Et petit à petit, en parlant, quelque chose se met à apparaître. Une expression revient sans cesse. Un souvenir surgit là où on ne l'attendait pas. Une contradiction se dessine. Un silence prend soudain de l'importance. Un rêve fait étrangement écho à une situation présente. Ce qui semblait n'avoir aucun rapport commence à former une histoire.

C'est exactement là que la psychanalyse s'intéresse : à ce que nous savons de nous-mêmes, mais aussi — surtout — à ce qui agit en nous sans qu'on le sache.

Freud : la vie psychique a plusieurs scènes

Avec Sigmund Freud apparaît une idée qui va bouleverser notre façon de penser l'être humain : notre conscience n'est qu'une partie de notre vie psychique. Il y a autre chose, en dessous, qui agit sans qu'on s'en rende compte.

Freud cherche alors à comprendre comment cette vie psychique s'organise.

Dans sa première théorie, il distingue trois espaces : le conscient, le préconscient et l'inconscient. Certaines pensées nous sont immédiatement accessibles. D'autres peuvent revenir à la conscience si on y prête attention.
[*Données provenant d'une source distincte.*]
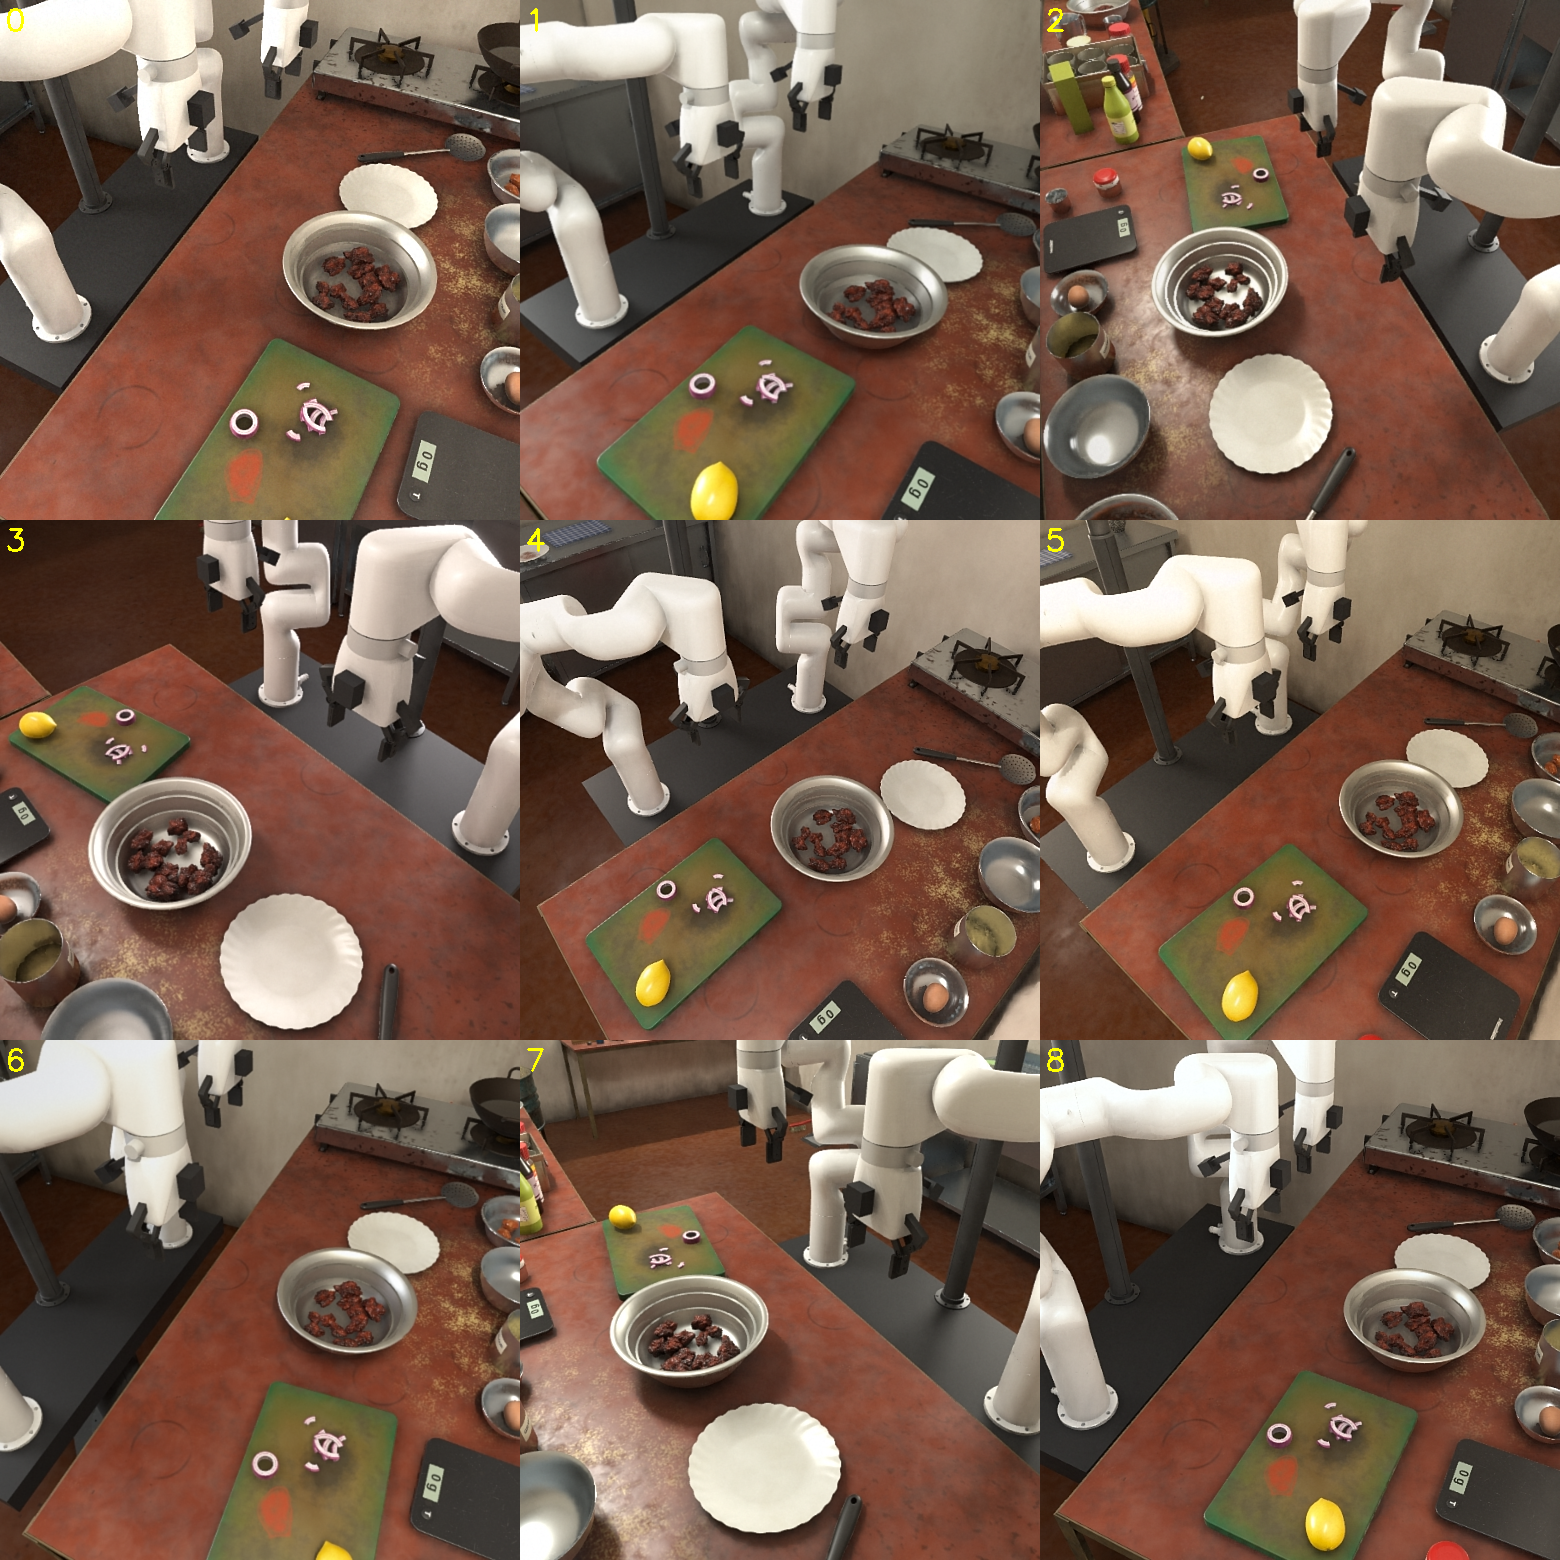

D'autres, enfin, restent cachées et ne se manifestent que par des chemins détournés — les rêves, les lapsus, les gestes ratés, les symptômes, les choses qu'on répète sans le vouloir.

Freud proposera ensuite une seconde théorie, avec trois instances : le Ça, le Moi et le Surmoi. Le Ça porte nos désirs et nos pulsions. Le Moi essaie de composer avec la réalité. Le Surmoi porte les interdits, les exigences, les idéaux qu'on a intériorisés, souvent sans même s'en apercevoir.

On entend parfois parler d'une « troisième topique », dans certains prolongements de la pensée freudienne, pour penser les liens entre notre monde intérieur et le monde relationnel. Mais soyons précis : Freud lui-même n'a formalisé que deux théories, pas trois. Cette « troisième topique » vient de travaux psychanalytiques postérieurs.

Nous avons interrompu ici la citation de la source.